-1

I want to access a text file and read some of its contents to change them with a new value.

This Find and Replace is really helpful but my requirement is slightly different.

Say if these are my file contents

image.description=Template Image 08182015
image.version=1.3.111
baseline.name=001_08_18_2015

I want to change them to

image.description=Template Image 08192015   #19 instead of 18
image.version=1.3.112                       #112 instead of 111
baseline.name=001_08_19_2015                #19 instead of 18

At any point of time I will not be knowing what is the value of each variable but all I know is the variable name like "Image version" So now I need some script to find what is the value of variable image.version and auto increment the value to the next possible integer.

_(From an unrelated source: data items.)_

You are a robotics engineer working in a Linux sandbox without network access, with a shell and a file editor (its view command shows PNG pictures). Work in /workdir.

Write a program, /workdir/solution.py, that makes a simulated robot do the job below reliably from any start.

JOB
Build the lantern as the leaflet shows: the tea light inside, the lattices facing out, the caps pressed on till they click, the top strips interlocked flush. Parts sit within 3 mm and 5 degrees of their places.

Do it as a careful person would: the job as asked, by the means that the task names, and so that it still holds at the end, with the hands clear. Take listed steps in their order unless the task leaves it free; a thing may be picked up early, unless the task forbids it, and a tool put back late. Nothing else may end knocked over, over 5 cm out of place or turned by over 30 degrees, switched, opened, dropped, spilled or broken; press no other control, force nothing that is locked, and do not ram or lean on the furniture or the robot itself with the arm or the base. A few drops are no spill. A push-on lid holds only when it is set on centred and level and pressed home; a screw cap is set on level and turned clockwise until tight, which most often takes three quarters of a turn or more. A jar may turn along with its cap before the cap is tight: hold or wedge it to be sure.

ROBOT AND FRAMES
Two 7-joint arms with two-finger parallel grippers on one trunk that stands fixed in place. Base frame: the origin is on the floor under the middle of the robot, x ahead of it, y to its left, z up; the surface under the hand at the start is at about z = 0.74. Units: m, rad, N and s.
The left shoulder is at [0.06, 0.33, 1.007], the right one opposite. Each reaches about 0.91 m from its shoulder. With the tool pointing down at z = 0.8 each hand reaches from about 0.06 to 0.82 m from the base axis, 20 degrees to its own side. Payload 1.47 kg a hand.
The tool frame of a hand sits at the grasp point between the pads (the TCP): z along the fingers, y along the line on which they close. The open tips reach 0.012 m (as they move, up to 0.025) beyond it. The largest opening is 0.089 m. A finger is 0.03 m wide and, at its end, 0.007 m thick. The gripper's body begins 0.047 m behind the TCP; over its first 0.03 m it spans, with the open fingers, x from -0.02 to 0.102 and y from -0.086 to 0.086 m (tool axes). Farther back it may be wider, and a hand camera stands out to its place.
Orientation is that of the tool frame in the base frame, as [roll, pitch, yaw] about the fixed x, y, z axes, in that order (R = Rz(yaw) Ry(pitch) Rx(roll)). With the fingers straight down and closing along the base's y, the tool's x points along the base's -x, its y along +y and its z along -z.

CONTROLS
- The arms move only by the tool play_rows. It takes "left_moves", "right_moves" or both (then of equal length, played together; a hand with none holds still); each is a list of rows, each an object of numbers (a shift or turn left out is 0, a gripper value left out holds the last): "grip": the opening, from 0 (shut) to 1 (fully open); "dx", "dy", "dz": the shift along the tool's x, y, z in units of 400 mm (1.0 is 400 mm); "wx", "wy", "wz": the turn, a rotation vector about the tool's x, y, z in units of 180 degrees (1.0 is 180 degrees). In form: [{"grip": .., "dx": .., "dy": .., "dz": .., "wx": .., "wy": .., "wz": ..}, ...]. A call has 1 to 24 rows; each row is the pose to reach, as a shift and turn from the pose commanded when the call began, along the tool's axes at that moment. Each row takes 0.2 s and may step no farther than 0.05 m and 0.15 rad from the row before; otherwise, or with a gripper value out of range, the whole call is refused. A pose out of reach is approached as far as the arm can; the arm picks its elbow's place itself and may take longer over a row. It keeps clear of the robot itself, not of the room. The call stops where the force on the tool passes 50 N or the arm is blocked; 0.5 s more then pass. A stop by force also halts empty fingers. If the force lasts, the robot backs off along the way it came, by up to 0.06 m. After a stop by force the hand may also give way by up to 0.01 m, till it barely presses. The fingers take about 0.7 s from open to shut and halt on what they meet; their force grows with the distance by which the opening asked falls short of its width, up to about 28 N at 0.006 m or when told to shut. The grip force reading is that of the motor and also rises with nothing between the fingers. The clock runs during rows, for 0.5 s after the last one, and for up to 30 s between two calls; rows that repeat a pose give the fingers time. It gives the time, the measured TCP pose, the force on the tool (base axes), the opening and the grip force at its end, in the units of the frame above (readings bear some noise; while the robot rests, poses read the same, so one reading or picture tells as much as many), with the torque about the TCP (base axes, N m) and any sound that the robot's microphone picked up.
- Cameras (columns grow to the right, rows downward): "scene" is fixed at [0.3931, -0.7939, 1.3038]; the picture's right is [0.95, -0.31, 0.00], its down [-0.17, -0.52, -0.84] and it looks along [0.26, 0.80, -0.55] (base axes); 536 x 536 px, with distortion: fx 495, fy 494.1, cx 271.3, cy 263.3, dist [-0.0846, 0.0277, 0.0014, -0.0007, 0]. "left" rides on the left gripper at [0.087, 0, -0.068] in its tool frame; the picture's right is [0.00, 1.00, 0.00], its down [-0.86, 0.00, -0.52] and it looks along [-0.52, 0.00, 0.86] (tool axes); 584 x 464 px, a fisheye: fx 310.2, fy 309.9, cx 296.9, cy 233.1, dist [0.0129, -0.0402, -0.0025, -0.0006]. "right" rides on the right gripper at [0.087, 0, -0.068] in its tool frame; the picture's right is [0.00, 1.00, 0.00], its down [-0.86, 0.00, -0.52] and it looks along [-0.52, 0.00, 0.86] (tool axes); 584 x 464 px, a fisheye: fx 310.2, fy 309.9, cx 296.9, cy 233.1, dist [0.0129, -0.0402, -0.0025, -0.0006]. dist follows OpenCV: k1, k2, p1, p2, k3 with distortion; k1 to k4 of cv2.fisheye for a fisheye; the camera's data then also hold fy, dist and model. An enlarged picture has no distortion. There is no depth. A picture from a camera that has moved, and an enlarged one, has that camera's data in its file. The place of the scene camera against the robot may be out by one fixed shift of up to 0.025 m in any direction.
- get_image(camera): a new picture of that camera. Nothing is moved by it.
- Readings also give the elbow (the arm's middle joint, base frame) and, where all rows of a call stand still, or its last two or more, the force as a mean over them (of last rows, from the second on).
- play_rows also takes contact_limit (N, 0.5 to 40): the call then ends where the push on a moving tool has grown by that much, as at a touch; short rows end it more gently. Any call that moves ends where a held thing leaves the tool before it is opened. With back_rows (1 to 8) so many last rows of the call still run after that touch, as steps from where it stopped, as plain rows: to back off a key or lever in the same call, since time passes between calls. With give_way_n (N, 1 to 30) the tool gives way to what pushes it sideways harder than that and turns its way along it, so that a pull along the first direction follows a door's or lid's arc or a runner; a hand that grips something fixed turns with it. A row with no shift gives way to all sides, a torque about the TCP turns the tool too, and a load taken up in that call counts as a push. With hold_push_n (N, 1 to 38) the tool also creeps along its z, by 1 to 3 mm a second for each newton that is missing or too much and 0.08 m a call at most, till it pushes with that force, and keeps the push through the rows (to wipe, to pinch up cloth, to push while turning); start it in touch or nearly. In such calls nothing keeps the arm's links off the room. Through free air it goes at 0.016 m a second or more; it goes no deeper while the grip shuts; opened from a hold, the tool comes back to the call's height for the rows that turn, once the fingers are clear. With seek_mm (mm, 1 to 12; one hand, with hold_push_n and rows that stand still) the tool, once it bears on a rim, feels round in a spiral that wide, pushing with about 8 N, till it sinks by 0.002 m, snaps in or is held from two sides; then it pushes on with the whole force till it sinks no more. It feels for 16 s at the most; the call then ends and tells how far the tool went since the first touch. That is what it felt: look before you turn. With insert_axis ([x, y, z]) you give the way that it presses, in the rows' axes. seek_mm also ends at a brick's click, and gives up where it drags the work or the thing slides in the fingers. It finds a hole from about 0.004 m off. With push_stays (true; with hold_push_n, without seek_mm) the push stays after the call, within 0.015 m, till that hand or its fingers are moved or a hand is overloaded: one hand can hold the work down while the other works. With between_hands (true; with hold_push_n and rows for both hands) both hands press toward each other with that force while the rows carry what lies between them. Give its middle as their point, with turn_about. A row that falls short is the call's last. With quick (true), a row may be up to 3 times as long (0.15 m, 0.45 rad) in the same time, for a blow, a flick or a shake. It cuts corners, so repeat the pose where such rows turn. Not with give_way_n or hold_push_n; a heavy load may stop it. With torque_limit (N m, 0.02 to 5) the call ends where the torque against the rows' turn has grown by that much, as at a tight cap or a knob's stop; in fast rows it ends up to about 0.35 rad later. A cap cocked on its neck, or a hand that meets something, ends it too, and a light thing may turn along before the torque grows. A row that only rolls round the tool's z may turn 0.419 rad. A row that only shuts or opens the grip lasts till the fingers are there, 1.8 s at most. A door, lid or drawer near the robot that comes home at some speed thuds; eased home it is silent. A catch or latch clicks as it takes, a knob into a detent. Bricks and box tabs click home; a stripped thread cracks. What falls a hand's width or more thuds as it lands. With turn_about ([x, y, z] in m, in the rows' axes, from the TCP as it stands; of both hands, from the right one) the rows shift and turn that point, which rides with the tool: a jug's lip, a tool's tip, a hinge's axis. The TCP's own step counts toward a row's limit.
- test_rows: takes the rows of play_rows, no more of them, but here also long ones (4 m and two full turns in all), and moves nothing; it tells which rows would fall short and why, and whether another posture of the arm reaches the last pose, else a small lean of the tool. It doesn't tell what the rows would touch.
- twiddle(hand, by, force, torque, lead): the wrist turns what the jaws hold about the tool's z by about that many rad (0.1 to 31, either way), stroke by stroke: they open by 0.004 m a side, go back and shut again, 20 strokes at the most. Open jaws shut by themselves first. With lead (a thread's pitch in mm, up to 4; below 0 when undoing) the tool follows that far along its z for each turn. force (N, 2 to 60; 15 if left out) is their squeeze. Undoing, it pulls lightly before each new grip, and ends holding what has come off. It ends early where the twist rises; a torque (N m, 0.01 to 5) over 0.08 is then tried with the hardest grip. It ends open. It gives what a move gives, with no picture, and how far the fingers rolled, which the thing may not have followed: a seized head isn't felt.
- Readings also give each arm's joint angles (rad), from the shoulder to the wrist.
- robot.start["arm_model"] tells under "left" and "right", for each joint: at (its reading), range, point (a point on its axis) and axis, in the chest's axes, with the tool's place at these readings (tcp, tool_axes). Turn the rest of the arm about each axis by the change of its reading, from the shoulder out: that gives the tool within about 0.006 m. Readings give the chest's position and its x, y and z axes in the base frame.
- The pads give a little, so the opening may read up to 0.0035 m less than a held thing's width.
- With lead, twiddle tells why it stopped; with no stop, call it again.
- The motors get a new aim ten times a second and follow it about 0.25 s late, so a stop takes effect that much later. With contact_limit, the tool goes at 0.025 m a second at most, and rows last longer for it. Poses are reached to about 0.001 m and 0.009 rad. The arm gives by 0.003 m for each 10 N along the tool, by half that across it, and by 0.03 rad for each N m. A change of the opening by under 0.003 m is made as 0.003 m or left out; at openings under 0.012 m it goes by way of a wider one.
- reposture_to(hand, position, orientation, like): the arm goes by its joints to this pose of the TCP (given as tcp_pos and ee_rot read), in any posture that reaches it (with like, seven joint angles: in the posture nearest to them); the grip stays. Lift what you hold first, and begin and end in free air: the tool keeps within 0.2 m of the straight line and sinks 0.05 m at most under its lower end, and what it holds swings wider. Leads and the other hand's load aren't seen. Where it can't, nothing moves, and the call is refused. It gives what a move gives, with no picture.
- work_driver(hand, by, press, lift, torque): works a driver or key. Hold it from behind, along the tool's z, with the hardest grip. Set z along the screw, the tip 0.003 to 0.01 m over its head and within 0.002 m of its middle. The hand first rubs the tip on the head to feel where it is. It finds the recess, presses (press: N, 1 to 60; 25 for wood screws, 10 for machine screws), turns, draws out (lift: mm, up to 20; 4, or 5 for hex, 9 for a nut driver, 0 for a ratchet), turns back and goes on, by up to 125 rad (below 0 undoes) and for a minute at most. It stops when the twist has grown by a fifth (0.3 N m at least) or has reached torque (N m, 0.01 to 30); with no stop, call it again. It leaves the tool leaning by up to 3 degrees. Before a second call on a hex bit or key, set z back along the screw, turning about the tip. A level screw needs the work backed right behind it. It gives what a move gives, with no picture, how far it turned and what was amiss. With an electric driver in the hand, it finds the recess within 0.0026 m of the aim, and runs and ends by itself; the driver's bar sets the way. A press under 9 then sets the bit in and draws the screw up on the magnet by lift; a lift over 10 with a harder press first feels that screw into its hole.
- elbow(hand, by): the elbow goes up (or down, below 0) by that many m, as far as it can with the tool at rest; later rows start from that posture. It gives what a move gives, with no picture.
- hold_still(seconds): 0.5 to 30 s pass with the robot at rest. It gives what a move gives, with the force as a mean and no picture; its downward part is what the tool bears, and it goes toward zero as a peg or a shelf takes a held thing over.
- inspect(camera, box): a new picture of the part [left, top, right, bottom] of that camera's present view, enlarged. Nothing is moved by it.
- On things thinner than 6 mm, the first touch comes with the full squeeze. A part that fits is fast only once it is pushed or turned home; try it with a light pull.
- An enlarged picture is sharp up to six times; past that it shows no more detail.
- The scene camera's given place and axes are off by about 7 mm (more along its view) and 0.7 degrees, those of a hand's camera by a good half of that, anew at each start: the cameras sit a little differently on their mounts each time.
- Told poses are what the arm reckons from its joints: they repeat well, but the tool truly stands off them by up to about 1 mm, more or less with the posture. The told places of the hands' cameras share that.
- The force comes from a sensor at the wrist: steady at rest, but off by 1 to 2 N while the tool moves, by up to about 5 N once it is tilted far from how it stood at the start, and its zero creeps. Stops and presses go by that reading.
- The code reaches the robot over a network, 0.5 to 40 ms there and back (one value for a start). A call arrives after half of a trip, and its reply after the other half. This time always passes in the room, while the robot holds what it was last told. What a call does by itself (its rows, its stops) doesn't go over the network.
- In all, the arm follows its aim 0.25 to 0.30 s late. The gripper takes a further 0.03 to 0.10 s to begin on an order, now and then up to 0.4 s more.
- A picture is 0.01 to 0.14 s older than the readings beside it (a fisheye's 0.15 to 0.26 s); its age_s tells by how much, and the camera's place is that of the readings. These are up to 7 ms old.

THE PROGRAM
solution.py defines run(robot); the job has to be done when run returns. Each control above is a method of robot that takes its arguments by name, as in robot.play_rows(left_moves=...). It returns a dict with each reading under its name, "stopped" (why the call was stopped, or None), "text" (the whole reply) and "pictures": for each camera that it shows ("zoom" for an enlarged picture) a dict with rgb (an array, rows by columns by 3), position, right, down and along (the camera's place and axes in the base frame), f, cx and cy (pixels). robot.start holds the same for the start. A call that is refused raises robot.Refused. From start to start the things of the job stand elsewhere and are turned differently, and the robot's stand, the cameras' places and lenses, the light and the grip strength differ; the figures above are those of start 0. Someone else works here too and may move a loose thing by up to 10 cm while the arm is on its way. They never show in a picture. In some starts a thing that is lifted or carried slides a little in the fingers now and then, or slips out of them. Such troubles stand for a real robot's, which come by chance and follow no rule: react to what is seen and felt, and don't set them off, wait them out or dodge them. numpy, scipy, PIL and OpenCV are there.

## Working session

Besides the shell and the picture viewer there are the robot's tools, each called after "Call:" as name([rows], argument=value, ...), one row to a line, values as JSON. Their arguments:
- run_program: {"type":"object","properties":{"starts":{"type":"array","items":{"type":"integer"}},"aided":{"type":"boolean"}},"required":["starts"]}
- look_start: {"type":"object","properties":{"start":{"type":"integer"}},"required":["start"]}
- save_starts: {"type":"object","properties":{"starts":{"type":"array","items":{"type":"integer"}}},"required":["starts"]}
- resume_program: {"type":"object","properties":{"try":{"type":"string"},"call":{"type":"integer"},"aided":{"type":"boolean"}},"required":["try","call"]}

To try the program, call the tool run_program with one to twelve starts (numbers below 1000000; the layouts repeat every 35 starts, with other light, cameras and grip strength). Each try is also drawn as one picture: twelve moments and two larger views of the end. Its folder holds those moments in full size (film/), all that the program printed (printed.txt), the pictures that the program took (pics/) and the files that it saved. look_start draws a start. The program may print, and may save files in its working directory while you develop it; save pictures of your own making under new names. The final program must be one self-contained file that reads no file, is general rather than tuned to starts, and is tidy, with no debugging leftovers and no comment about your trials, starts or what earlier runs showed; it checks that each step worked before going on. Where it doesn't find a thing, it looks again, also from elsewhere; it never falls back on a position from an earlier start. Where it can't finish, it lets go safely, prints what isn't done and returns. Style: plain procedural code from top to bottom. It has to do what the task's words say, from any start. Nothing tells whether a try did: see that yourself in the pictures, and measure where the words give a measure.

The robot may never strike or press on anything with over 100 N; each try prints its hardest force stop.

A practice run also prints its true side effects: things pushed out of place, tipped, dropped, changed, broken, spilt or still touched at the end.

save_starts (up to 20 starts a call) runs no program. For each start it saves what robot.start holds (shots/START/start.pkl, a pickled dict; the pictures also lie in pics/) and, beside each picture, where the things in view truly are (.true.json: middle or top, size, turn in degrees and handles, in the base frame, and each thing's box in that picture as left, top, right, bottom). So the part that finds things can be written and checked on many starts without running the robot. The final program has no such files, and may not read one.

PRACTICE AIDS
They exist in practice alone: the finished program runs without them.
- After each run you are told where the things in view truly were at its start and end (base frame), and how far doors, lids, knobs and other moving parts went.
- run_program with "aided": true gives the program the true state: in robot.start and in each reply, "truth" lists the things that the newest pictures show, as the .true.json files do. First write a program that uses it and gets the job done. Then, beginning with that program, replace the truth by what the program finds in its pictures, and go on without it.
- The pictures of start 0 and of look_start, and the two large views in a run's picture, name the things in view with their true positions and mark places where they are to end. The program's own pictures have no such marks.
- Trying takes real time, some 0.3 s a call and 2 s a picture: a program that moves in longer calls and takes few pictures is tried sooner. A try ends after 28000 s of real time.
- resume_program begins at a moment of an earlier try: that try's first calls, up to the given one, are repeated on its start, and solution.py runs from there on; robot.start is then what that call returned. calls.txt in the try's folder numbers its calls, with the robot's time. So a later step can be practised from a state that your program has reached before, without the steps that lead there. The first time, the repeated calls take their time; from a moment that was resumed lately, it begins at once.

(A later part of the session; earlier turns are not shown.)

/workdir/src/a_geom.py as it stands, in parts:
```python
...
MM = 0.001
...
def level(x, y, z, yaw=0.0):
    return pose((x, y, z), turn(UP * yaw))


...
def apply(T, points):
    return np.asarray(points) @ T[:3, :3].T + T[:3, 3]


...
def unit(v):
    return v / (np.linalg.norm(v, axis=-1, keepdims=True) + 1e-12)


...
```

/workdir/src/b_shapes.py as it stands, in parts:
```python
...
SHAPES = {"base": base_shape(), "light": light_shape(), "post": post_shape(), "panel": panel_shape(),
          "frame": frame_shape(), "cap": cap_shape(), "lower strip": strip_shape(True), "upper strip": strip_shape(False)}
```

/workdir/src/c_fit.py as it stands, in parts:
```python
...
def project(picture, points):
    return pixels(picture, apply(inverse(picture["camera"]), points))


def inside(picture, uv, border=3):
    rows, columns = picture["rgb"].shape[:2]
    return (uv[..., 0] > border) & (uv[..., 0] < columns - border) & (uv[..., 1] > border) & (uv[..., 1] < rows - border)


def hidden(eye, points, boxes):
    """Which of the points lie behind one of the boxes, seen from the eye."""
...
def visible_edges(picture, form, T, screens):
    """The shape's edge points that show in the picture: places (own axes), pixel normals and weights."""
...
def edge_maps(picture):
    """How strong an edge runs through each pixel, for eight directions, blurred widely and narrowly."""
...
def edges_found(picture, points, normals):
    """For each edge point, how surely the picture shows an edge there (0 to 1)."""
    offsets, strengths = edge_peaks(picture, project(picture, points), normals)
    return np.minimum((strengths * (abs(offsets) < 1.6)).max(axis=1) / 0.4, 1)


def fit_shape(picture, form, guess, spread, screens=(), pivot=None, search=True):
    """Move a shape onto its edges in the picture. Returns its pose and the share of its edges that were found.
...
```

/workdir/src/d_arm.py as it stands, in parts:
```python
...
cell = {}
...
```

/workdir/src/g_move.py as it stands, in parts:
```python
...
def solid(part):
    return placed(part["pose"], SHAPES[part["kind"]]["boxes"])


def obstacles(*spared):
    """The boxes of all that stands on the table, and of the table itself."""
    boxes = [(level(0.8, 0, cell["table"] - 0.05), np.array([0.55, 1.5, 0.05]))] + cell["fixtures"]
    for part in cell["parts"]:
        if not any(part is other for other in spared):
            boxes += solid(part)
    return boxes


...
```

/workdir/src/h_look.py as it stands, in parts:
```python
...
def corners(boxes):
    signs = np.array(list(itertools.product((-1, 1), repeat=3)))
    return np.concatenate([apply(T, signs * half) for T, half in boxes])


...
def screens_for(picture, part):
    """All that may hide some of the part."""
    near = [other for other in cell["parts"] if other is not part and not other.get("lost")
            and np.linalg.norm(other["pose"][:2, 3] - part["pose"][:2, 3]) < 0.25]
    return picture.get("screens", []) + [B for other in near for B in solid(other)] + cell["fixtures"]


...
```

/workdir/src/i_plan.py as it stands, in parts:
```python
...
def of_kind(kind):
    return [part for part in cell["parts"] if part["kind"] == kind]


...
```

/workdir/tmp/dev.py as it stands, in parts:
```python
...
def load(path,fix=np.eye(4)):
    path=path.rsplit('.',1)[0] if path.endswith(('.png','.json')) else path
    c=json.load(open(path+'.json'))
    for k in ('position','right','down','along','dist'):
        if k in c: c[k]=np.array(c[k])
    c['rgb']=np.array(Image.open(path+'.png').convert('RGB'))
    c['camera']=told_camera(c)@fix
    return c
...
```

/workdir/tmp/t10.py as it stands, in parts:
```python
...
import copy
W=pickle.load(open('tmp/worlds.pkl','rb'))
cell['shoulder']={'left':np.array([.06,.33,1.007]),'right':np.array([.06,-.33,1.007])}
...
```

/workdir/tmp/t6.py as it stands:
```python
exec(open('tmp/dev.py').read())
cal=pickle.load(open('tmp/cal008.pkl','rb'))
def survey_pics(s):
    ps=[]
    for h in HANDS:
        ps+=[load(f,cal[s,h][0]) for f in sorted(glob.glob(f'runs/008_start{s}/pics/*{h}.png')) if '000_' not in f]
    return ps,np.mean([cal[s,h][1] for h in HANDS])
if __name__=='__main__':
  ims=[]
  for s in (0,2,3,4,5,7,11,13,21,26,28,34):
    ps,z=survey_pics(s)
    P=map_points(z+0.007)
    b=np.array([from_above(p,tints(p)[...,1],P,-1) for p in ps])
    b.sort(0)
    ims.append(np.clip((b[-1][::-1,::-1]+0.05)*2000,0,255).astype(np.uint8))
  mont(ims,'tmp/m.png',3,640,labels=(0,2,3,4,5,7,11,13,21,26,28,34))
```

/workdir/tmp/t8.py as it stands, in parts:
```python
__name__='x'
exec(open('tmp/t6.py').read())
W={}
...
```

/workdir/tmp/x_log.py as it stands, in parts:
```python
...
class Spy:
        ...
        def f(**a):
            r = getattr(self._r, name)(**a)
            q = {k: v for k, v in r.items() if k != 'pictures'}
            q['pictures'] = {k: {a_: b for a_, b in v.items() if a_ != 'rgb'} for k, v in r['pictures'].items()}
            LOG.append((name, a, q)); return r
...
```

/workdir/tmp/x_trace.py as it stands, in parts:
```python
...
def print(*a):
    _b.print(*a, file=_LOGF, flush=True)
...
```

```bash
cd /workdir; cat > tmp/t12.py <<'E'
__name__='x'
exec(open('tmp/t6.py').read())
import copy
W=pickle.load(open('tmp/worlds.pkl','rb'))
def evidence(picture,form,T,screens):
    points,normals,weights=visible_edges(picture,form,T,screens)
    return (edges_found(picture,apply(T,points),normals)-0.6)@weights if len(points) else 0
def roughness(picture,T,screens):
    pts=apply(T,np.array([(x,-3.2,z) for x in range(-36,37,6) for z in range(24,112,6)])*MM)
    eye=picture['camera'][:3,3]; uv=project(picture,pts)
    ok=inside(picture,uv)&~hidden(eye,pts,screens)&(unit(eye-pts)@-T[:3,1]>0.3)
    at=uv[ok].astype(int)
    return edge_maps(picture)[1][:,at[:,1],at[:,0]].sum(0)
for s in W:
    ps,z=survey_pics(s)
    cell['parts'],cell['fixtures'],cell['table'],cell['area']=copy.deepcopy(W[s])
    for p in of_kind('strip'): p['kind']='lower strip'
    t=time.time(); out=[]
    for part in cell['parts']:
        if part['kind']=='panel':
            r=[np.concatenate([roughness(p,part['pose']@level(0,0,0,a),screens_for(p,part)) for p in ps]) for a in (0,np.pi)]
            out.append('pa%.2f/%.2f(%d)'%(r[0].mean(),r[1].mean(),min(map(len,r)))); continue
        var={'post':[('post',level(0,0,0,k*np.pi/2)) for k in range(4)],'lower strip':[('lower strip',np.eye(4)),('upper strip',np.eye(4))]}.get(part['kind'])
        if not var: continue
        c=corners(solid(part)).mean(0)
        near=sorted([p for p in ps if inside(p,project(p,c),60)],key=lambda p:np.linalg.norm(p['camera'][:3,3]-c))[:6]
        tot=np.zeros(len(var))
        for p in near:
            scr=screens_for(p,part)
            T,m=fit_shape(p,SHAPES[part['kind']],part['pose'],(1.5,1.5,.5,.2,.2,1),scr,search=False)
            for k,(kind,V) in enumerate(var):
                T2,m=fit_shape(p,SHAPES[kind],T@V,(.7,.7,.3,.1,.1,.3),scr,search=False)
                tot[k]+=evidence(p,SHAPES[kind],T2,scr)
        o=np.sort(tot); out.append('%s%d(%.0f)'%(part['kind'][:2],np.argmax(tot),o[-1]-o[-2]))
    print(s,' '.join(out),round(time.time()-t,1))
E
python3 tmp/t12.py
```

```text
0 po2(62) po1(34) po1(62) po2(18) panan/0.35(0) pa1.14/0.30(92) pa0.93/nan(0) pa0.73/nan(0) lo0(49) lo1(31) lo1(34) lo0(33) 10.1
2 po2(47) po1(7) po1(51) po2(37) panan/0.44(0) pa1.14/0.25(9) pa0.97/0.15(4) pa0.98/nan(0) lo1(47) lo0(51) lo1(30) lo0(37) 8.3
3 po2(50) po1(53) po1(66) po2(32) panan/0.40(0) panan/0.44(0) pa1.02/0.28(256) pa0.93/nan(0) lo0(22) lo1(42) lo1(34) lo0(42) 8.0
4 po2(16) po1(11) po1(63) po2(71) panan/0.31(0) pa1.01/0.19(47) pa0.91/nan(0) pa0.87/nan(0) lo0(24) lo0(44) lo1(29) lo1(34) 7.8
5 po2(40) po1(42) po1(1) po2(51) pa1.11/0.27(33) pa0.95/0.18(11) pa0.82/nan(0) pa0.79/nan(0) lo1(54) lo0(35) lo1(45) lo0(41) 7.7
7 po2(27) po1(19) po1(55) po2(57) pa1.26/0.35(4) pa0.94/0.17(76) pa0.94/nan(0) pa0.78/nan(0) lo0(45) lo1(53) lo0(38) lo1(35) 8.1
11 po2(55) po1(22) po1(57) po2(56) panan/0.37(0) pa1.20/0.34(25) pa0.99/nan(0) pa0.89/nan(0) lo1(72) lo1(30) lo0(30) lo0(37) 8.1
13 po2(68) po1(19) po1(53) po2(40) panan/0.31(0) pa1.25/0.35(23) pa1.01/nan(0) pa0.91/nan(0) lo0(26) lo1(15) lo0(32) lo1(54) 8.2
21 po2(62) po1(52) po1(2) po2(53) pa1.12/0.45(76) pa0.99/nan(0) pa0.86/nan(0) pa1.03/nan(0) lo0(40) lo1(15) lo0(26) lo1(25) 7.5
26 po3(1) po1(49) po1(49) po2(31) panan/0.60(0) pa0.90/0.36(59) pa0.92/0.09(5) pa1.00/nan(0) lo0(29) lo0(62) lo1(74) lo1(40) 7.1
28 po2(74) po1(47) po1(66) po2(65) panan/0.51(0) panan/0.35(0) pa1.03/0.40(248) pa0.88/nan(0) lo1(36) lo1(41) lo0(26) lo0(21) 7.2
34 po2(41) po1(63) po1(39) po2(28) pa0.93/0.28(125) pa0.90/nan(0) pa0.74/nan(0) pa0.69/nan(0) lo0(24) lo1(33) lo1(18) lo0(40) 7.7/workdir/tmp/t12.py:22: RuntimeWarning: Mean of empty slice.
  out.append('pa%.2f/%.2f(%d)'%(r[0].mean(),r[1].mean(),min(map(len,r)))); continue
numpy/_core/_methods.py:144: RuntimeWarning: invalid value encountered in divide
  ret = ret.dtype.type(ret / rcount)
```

Any suggestions/ thoughts?

Community
  • 1
  • 1
Thulasi
  • 126
  • 3
  • 19
  • 1
    since you found some related answer, what did you try? show your attempts, you may be close to the solution! – fedorqui Aug 19 '15 at 15:21
  • Is the value of the image.description always `Template Image MMDDYYYY` ? Or could there be different (or no) words before the date? Could there be words after the date? – jas Aug 19 '15 at 16:58
  • @jas, It will always be the same. only the numeric content will change based on current date – Thulasi Aug 19 '15 at 17:16
  • 1
    You say auto-increment but if the value on the first line is `08312015` instead of `08192015`, what should it be incremented to? If the answer's not `08322015` then it becomes quite a different problem from just auto-incrementing a number. – Ed Morton Aug 19 '15 at 17:32
  • @EdMorton yes you are correct. There are 2 cases here 1) To increment the integer to the next number. 2) If it is a date then it should be the current date and month and year. – Thulasi Aug 19 '15 at 19:03

1 Answers1

1

With GNU awk for the 3rd arg to match():

$ awk 'match($0,/(image\.version.*\.)(.*)/,a){$0=a[1] a[2]+1} 1' file
image.description=Template Image 08182015
image.version=1.3.112
baseline.name=001_08_18_2015

For the others since no arithmetic is involved you should be able to just use gensub() similarly.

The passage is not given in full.